Antibiotics - decreased cell death and heart attack injury by maintaining Adenosine Tri Phosphate (ATP) levels in the cells.
A study with rapamycin - an antibiotic (used to trigger organ survival in transplant patients) by Virginia Commonwealth University researchers have revealed that heart tissue damage after an acute heart attack might be protected by rapamycin.
AdvertisementIn the July issue of the Journal of Molecular and Cellular Cardiology, the official publication of the International Society for Heart Research, researchers demonstrated for the first time that pretreatment with a clinically relevant dose of rapamycin induces a protective effect against heart attack injury and reduces programmed cell death.

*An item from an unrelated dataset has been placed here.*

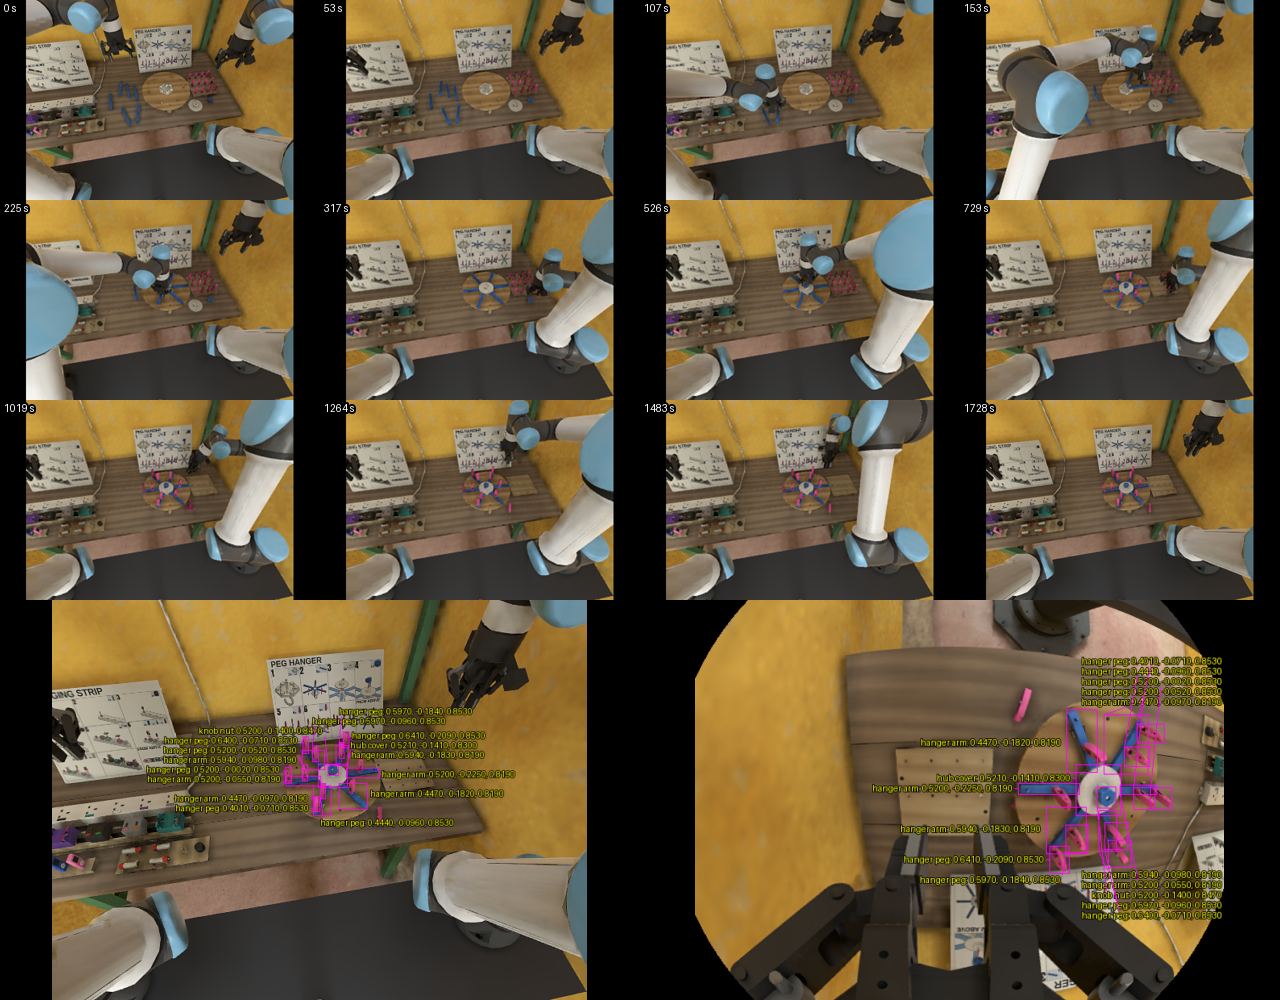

Researchers believe through the opening of the mitochondrial KATP channel of heart cells, rapamycin enables cells to maintain ATP levels. Mitochondria are cellular organelles critical for converting oxygen into ATP, the key fuel for cellular function.
'Rapamycin may one day be beneficial as a potential therapeutic strategy to limit cell death caused by ischemia or reperfusion injury, and possibly long-term prevention of ventricular remodeling - the changes in size, shape and function that may occur to the left ventricle of the heart,' said Rakesh C. Kukreja, Ph.D., professor of medicine and Eric Lipman Chair of Cardiology at VCU. Kukreja is lead author of the study.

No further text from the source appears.